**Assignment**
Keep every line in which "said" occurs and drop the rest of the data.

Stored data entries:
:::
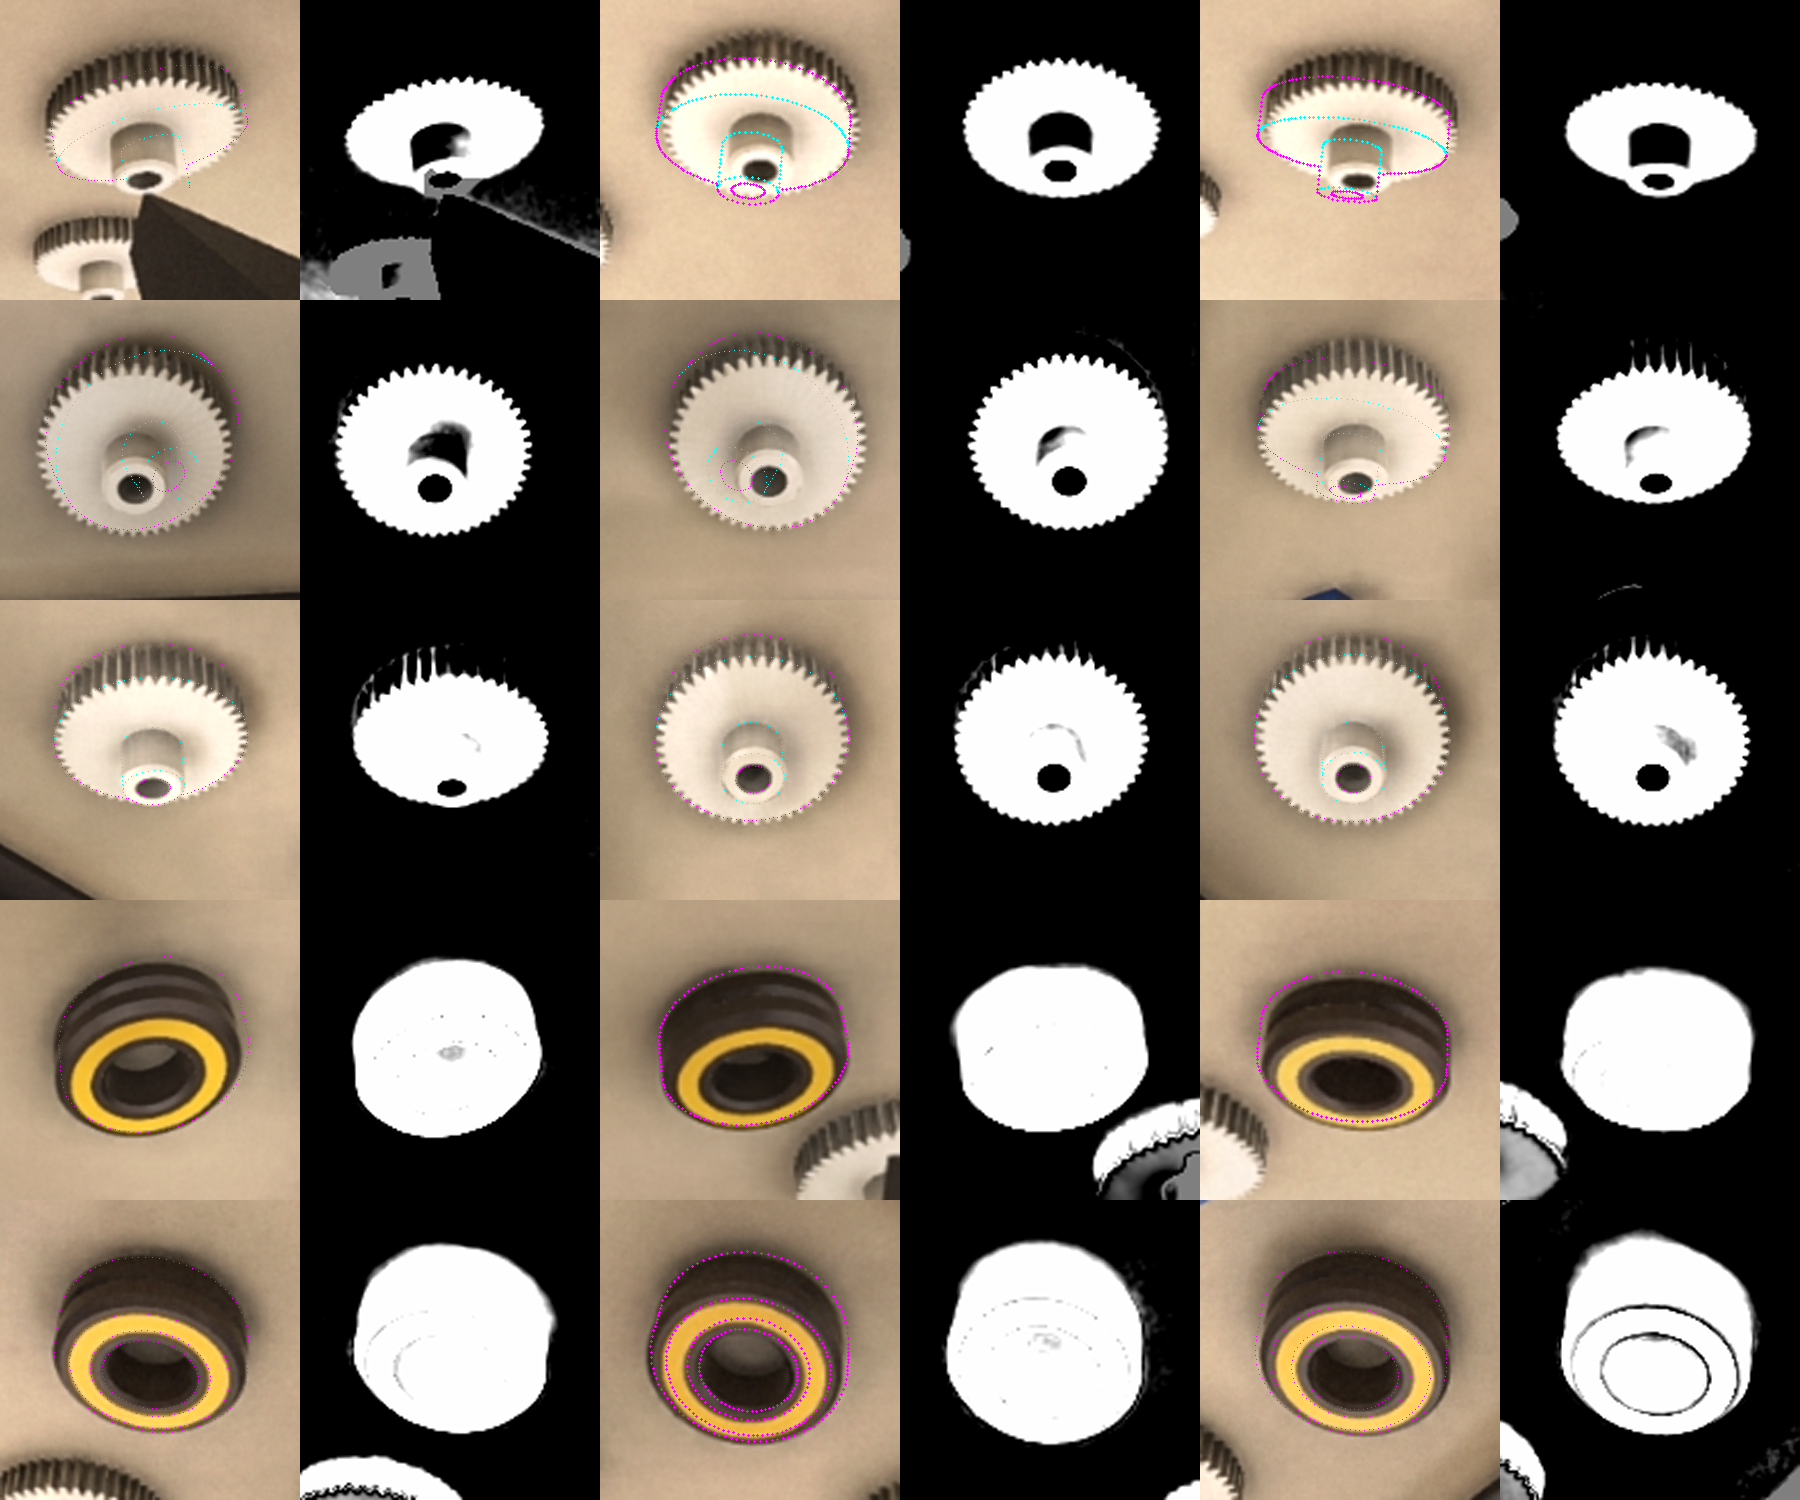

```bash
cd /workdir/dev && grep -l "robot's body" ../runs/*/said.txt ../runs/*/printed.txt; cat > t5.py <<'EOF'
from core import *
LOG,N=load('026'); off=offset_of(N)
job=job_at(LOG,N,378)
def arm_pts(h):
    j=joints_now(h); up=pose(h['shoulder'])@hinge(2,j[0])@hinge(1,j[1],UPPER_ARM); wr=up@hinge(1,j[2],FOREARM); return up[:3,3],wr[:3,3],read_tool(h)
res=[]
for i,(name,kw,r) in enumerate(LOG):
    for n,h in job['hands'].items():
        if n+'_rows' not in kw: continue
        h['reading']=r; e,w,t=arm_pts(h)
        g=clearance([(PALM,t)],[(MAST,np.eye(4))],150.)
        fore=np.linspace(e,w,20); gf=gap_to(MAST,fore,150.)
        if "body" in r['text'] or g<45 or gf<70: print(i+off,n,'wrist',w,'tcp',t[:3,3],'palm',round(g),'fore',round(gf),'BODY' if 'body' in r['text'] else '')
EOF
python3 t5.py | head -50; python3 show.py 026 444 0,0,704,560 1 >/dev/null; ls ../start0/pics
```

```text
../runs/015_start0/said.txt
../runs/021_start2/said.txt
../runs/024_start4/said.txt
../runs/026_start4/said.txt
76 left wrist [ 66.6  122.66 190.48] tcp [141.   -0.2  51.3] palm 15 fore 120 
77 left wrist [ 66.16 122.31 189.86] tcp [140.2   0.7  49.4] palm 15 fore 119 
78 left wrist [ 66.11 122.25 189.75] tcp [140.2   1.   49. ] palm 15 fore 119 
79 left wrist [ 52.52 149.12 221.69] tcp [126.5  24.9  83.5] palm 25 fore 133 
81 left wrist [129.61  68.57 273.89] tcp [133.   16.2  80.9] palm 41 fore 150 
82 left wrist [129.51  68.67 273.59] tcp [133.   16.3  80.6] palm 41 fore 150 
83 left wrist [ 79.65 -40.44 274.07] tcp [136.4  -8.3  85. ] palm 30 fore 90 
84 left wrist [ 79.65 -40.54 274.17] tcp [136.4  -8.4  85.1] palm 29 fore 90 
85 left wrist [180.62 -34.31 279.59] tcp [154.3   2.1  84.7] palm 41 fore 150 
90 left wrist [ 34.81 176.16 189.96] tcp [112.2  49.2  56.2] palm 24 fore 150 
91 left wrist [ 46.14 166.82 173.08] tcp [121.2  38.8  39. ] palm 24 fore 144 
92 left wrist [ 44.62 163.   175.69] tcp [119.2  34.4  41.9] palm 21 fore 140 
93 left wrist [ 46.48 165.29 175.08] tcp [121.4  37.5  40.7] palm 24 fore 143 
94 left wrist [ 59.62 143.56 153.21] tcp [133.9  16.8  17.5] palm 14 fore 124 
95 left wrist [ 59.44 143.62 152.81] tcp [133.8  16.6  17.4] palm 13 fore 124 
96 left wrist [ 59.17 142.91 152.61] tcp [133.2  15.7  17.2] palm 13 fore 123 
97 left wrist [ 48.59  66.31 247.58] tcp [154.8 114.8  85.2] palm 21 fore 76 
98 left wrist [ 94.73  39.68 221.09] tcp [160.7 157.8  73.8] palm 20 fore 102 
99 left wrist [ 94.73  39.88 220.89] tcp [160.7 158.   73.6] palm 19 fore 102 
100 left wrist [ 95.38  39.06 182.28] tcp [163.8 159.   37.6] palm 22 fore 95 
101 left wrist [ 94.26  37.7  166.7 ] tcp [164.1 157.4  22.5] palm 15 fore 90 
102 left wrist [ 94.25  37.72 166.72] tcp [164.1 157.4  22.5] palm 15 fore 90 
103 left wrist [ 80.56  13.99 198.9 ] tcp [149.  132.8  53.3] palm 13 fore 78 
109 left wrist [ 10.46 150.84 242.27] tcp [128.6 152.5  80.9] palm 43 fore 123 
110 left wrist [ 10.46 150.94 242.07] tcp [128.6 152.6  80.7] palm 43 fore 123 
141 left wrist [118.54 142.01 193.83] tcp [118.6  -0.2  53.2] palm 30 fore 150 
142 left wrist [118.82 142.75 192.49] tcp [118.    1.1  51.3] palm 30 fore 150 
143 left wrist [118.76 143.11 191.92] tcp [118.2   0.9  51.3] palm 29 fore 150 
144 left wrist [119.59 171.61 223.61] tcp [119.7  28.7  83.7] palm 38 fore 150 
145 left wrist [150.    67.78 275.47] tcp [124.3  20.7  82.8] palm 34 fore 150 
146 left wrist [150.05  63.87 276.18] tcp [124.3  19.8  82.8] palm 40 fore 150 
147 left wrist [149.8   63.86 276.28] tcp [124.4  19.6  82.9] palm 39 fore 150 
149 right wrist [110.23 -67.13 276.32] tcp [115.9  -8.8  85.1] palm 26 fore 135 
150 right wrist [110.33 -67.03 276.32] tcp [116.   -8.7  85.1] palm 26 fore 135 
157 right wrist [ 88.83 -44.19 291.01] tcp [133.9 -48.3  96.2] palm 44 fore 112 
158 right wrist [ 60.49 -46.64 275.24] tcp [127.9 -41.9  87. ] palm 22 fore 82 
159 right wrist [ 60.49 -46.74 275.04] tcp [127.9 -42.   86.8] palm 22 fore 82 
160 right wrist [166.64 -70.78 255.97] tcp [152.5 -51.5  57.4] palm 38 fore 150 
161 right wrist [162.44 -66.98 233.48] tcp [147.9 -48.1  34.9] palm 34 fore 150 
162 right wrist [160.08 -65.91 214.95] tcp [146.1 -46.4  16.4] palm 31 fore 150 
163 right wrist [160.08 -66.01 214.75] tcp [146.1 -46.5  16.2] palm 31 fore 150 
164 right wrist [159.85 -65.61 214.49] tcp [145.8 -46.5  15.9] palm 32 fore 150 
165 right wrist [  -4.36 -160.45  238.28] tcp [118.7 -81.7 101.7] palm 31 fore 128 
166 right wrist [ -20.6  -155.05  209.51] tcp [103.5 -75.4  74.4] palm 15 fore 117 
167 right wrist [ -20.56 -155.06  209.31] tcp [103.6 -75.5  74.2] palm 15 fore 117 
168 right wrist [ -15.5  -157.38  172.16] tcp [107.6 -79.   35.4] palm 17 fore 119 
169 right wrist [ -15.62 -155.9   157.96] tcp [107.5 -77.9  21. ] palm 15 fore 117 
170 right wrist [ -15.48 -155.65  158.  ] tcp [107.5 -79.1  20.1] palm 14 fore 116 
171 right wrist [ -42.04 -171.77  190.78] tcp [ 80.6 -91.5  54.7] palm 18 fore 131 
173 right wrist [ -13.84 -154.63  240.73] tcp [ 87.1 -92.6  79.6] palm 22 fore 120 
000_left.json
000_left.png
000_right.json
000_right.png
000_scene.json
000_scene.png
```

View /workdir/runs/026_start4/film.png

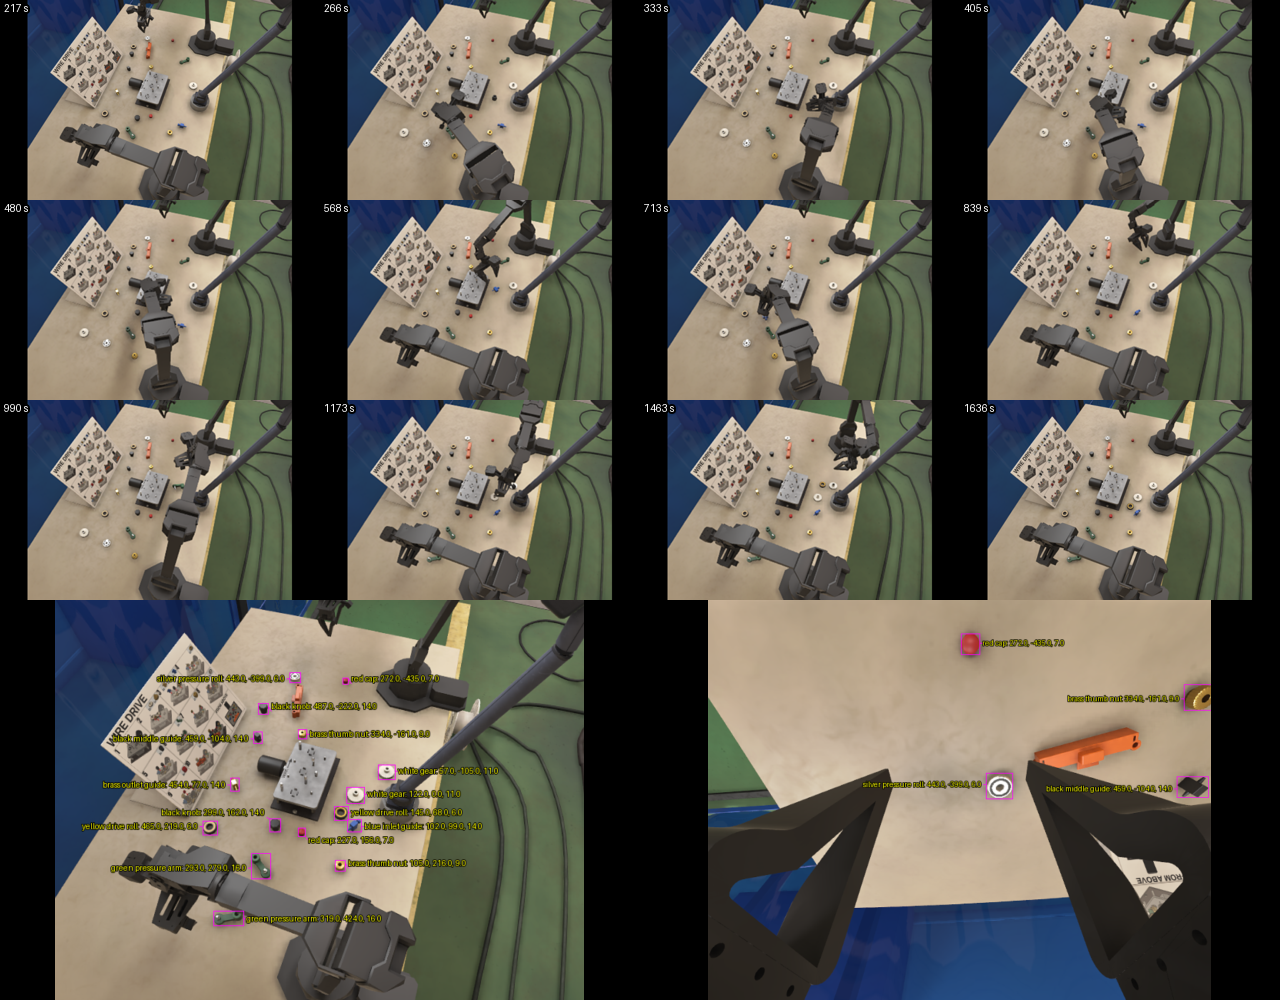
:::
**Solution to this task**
cd /workdir/dev && grep -l "robot's body" ../runs/*/said.txt ../runs/*/printed.txt; cat > t5.py <<'EOF'
../runs/015_start0/said.txt
../runs/021_start2/said.txt
../runs/024_start4/said.txt
../runs/026_start4/said.txt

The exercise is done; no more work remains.